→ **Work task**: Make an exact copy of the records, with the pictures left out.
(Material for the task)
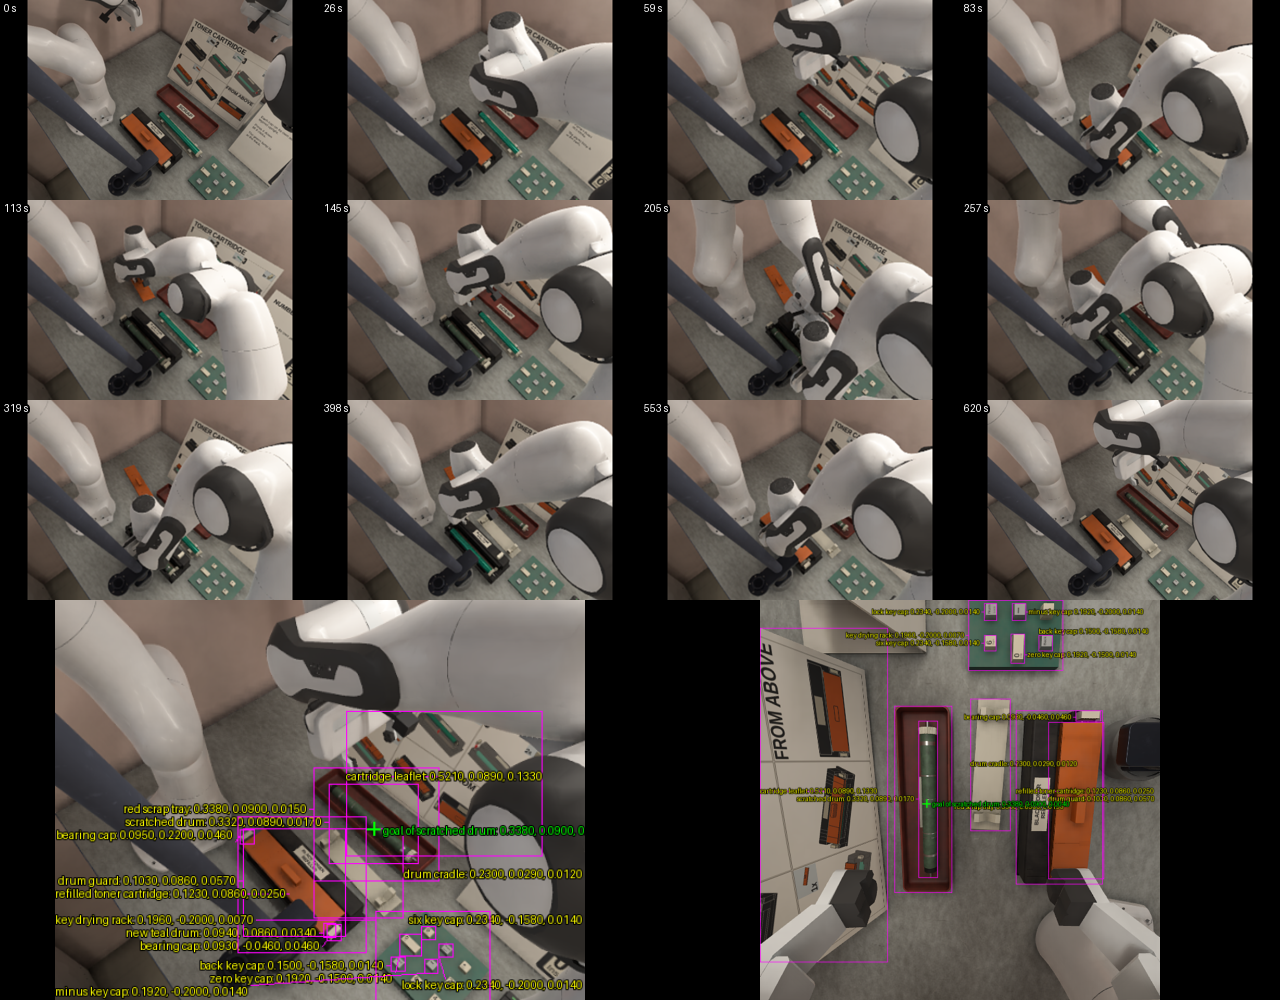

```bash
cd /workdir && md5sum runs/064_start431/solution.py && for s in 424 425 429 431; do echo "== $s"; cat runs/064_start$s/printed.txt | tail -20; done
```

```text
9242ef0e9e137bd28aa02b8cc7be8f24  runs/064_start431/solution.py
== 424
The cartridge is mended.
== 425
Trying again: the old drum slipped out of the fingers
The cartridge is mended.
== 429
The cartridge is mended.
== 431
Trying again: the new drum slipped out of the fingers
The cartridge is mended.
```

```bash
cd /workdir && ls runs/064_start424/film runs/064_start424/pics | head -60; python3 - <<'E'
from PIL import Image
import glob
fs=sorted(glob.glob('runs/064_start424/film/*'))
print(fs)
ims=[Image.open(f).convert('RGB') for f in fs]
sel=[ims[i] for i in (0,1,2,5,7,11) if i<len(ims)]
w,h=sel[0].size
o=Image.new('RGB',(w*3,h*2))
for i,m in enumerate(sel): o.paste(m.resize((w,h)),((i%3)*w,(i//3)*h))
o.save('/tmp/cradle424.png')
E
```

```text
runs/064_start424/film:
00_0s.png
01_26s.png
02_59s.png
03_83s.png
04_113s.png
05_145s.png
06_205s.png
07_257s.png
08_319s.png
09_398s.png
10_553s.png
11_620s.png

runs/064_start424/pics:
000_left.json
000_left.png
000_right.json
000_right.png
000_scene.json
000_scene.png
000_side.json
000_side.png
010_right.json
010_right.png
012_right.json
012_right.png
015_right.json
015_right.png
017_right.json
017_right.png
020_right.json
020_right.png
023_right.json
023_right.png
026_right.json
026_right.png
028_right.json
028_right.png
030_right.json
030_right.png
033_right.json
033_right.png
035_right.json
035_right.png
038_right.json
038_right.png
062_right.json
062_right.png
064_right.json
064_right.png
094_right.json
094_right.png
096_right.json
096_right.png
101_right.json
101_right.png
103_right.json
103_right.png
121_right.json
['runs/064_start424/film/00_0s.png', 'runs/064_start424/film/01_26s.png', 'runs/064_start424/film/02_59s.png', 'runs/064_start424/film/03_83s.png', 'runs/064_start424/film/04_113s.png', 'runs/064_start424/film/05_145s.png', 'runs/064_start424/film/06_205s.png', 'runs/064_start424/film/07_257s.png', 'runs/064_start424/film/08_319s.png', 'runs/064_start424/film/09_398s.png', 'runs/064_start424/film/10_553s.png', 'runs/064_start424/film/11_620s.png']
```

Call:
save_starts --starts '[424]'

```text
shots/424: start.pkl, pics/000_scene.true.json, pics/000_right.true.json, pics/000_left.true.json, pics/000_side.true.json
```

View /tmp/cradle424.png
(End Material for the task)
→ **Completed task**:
```bash
cd /workdir && md5sum runs/064_start431/solution.py && for s in 424 425 429 431; do echo "== $s"; cat runs/064_start$s/printed.txt | tail -20; done
```

```text
9242ef0e9e137bd28aa02b8cc7be8f24  runs/064_start431/solution.py
== 424
The cartridge is mended.
== 425
Trying again: the old drum slipped out of the fingers
The cartridge is mended.
== 429
The cartridge is mended.
== 431
Trying again: the new drum slipped out of the fingers
The cartridge is mended.
```

```bash
cd /workdir && ls runs/064_start424/film runs/064_start424/pics | head -60; python3 - <<'E'
from PIL import Image
import glob
fs=sorted(glob.glob('runs/064_start424/film/*'))
print(fs)
ims=[Image.open(f).convert('RGB') for f in fs]
sel=[ims[i] for i in (0,1,2,5,7,11) if i<len(ims)]
w,h=sel[0].size
o=Image.new('RGB',(w*3,h*2))
for i,m in enumerate(sel): o.paste(m.resize((w,h)),((i%3)*w,(i//3)*h))
o.save('/tmp/cradle424.png')
E
```

```text
runs/064_start424/film:
00_0s.png
01_26s.png
02_59s.png
03_83s.png
04_113s.png
05_145s.png
06_205s.png
07_257s.png
08_319s.png
09_398s.png
10_553s.png
11_620s.png

runs/064_start424/pics:
000_left.json
000_left.png
000_right.json
000_right.png
000_scene.json
000_scene.png
000_side.json
000_side.png
010_right.json
010_right.png
012_right.json
012_right.png
015_right.json
015_right.png
017_right.json
017_right.png
020_right.json
020_right.png
023_right.json
023_right.png
026_right.json
026_right.png
028_right.json
028_right.png
030_right.json
030_right.png
033_right.json
033_right.png
035_right.json
035_right.png
038_right.json
038_right.png
062_right.json
062_right.png
064_right.json
064_right.png
094_right.json
094_right.png
096_right.json
096_right.png
101_right.json
101_right.png
103_right.json
103_right.png
121_right.json
['runs/064_start424/film/00_0s.png', 'runs/064_start424/film/01_26s.png', 'runs/064_start424/film/02_59s.png', 'runs/064_start424/film/03_83s.png', 'runs/064_start424/film/04_113s.png', 'runs/064_start424/film/05_145s.png', 'runs/064_start424/film/06_205s.png', 'runs/064_start424/film/07_257s.png', 'runs/064_start424/film/08_319s.png', 'runs/064_start424/film/09_398s.png', 'runs/064_start424/film/10_553s.png', 'runs/064_start424/film/11_620s.png']
```

Call:
save_starts --starts '[424]'

```text
shots/424: start.pkl, pics/000_scene.true.json, pics/000_right.true.json, pics/000_left.true.json, pics/000_side.true.json
```

View /tmp/cradle424.png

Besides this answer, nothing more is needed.